Langkah Subhan tidak hanya berkelas nasional, namun juga internasional. Dalam skup internasional ini dia menjadi wakil presiden Afro Asia Economic Coorporation (Afrasec) sebuah lembaga kerja sama ekonomi Asia-Afrika. Tentu sebuah posisi yang prestisius.
Di bidang intelektual, Subhan dikenal sebagai seorang ekonom yang memiliki pandang tajam dan cemerlang sehingga sering diundang dalam forum-forum di dalam maupun luar negeri. Beliau juga secara rutin sering memberikan kuliah umum ekonomi di universitas-universitas di Indonesia.
Sebagai politisi, Subhan juga tampil sebagai sosok yang cemerlang. Pada 1966 Subhan diangkat menjadi Wakil Ketua MPRS, sebuah posisi yang cukup prestisius bagi seorang yang masih berusia semuda Subhan. Sesuai dengan garis politiknya yang anti Komunis, peran Subhan cukup besar dalam membendung perkembangan gerakan dan ideologi komunis di Indonesia.
Subhan juga dikenal sebagai sosok politisi pemberani. Jika pada masa Orde Lama keberanian Subhan dalam membendung gerakan Komunisme tampak sangat menonjol, demikian pula pada masa Orde Baru Subhan dengan sangat berani mengambil posisi yang bertentangan dengan para tokoh Orba, termasuk berhadapan langsung dengan Presiden Soeharto.
Dalam hal ini, Subhan dikenal sebagai sosok yang sangat keras mengkritik gaya kepemimpinan Presiden Soeharto yang menurutnya mengamputasi perangkat demokrasi dalam lembaga legislatif. Ia juga memberi menyatakan bahwa kaidah-kaidah Orde Baru mulai kabur dan tidak lagi melandasi perjuangan bagi seluruh komponen. Hal ini dia sampaikan ketika masih menjabat sebagai Wakil Ketua MPRS.
Kritik keras Subhan kembali dilancarkan ketika pemerintah Presiden Soeharto bermaksud menunda pelaksanaan pemilu yang semula dijadwalkan pada tahun 1968 menjadi tahun 1973. Subhan memberikan perlawanan gigih terhadap keputusan tersebut sehingga akhirnya pemilu pun “terpaksa” digelar pada 1971.

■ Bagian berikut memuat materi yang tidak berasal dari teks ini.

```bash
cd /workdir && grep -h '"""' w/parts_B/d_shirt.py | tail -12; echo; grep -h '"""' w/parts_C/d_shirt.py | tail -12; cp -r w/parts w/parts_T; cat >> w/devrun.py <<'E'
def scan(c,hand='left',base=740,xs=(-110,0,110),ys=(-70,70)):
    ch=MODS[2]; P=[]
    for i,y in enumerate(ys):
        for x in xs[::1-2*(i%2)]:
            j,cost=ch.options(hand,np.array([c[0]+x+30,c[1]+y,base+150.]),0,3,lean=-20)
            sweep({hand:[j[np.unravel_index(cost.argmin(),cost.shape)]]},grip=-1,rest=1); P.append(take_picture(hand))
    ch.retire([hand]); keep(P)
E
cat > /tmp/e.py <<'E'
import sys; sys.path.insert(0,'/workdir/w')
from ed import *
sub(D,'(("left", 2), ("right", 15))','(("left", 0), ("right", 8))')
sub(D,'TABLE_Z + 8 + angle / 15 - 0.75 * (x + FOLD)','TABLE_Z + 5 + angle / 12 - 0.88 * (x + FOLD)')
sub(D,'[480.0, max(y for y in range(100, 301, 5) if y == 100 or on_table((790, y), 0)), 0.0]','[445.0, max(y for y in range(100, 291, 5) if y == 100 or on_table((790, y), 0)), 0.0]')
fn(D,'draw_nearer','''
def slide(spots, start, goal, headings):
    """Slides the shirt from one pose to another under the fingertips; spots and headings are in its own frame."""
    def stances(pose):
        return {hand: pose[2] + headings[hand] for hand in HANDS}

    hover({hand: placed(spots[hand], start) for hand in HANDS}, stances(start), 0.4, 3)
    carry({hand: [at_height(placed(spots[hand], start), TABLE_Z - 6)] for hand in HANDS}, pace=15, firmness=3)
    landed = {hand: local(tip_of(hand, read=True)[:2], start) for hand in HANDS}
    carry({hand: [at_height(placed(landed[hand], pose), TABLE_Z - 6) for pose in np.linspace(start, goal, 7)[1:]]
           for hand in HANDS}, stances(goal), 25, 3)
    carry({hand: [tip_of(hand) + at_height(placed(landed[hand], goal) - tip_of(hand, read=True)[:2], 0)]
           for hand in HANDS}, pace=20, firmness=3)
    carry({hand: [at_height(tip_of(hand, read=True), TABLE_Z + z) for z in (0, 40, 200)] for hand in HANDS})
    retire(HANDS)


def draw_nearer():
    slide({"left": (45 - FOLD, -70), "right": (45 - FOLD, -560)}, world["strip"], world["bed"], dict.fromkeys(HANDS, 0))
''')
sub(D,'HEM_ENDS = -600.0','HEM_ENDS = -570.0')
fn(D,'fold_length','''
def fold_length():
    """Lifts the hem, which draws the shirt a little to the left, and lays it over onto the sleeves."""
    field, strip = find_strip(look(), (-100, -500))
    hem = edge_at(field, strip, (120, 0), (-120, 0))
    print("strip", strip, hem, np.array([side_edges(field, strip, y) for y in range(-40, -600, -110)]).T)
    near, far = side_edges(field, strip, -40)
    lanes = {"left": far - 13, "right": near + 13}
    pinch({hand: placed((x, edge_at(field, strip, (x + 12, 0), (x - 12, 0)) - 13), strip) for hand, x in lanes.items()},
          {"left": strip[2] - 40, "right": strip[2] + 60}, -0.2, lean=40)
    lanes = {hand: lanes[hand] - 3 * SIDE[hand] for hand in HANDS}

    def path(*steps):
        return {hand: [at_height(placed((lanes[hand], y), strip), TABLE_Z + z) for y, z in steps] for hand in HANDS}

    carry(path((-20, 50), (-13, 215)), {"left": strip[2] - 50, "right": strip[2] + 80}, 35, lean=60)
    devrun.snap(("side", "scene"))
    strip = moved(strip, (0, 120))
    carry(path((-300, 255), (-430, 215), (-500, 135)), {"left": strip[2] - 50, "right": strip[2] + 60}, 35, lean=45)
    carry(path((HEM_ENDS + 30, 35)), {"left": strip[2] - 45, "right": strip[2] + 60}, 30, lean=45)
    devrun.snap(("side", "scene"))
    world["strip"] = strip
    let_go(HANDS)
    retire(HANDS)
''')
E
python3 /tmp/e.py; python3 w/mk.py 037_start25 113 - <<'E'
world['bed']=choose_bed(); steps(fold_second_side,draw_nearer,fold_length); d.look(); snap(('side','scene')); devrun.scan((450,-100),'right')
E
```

Jelang pemilu, konfrontasi terbuka Subhan dengan Soeharto justru meruncing. Dia mengkritik keras Mendagri Jenderal Amir Machmud agar menjadi wasit yang adil dalam dan jangan main “bulldozer” dalam politik. Kritik itu terkait dengan keluarnya Permendagri No 12/1969 yang melarang keterlibatan anggota departemen (PNS) di dalam partai politik. Kebijakan itu jelas hanya menguntungkan Golkar. Ia menyebut Permendagri tersebut tidak memenuhi syarat perundang-undangan dari sudut formal karena bertentangan dengan UU No 18/1968. Ini semua menjadikan pemilu tahun 1971 menjadi pemilu yang diwarnai dengan konfrontasi terbuka antara Presiden Soeharto dan Subhan ZE.
Tidak berhenti sampai di situ, sebagai sosok yang gerah dengan ketidakberesan dan perilaku koruptif, tanpa gentar sedikitpun, Subhan terus melancarkan kritik-kritik pedas kepada pemerintahan Orde Baru. Saat itu, seolah tidak ada yang bisa mencegah Subhan untuk menghentikan serangan dan kritiknya terhadap pemerintahan Orde Baru, kecuali dirinya sendiri atau kematian. Dan, pada akhirnya kematianlah yang membungkam Subhan.
Pada usia 42 tahun, ketika berada di Makkah, Subhan ZE menghembuskan nafas terakhirnya akibat sebuah kecelakaan yang menimpa kendaraan yang ditumpanginya. Dengan demikian, terhentilah jejak langkah salah seorang tokoh pemberani, cemerlang, dan cerdas ini. Seorang tokoh yang karakter, keberanian, dan jejak-jejak kecemerlangannya dalam berbagai bidang layak diteladani oleh generasi muda NU masa kini.